I had the privilege of meeting Sue Miller, the author of this book, at the Illuminate Conference in Hampton, VA in the fall of 2013. She is a gifted speaker and encourager. Since I recently heard her spoke I had the awesome experience of reading this book while hearing her say these words. It was a cool effect to my reading experience and if you have an opportunity to read a book after hearing the author speak I would truly recommend it. This book is pretty introductory to the world of kid’s ministry, but it has some great principles for all of us in kids ministry. In this book, Sue Miller, talks about how she came to Promiseland, kids ministry at Willow Creek, how God put a goal on her heart to make Promiseland the best hour of every kids week.

Quick Hitters

In this section of the book review, I will point out some sections of the book that I especially liked and will try to use in my own life, character, and/or ministry.
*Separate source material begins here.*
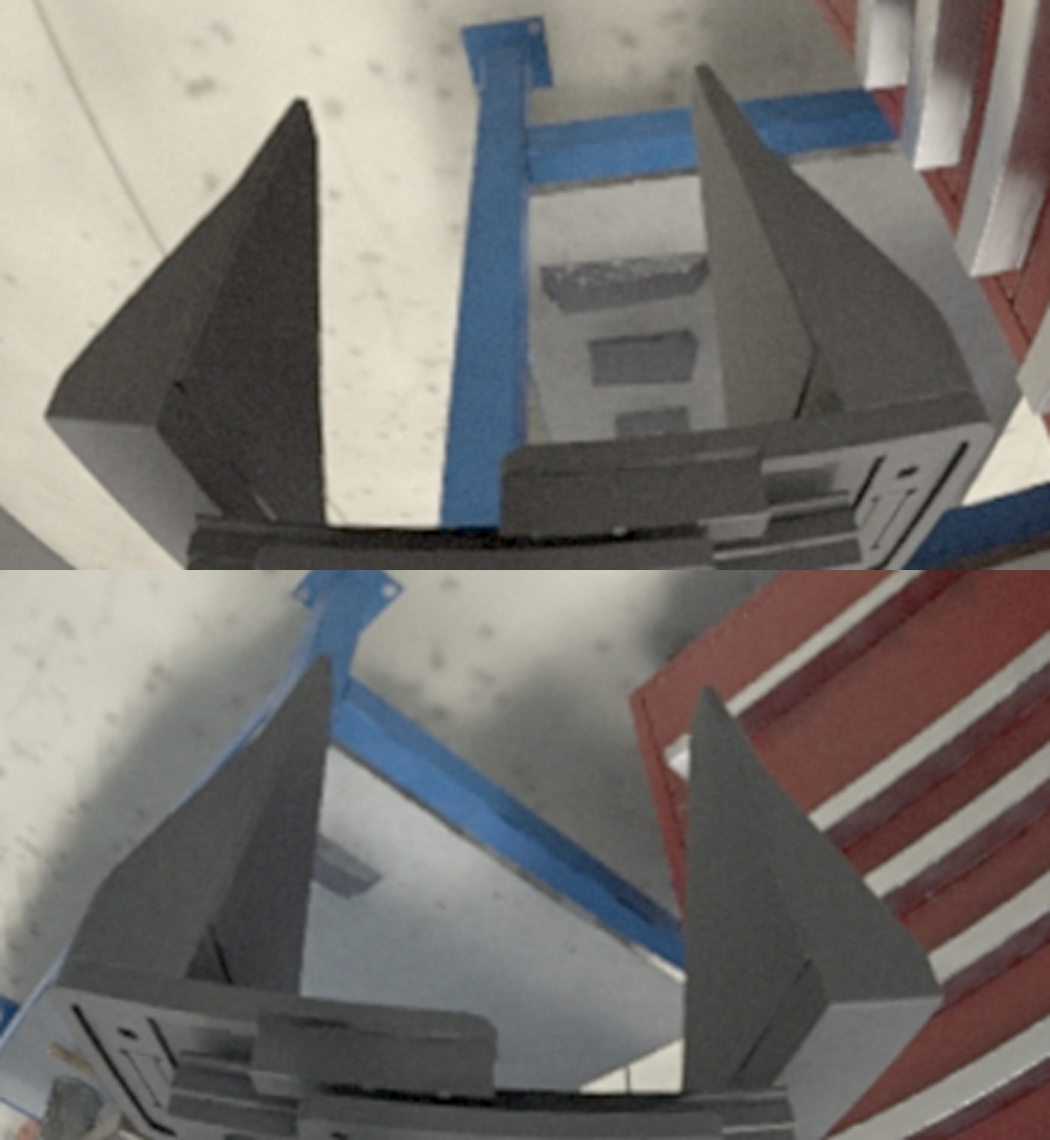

1. The importance of a Missions Statement and Core Values. Not just cute sentences that you can advertise with, but your mission and core values that cause you to action. Without a mission statement and core values you will never have an idea of what to “yes” to and what to say “no” to. Sue Miller uses her experience at Promiseland to highlight their Mission Statement and Core Values. The Mission Statement comes from Matthew 28:19, to supplement the family in reaching kids and helping them become fully devoted followers of Christ. They measure their effectiveness by the 5-G’s: Grace, Groups, Growth, Gifts, and Good Stewardship. After the Mission Statement comes the Core Values. Sue Miller talks about the 6 Core Values of Promiseland. It is pretty cool that Sue Miller provides the secret sauce, the foundation of what Promiseland is built on. While it might not be smart to copy their Mission Statement and Core Values it does provide a large amount of incite into her thought process. Their Core Values are:

Value 1: Promiseland is Child-Targeted

Value 2: Promiseland is Safe

Value 3: Promiseland Teaching is Relevant and Application-Oriented

Value 4: Promiseland will Teach the Bible Creatively

Value 5: Promiseland will Intentionally Shepherd in Small Groups

Value 6: Promiseland is Fun

The idea is to accomplish the Mission Statement (What?) by using the Core Value (How?)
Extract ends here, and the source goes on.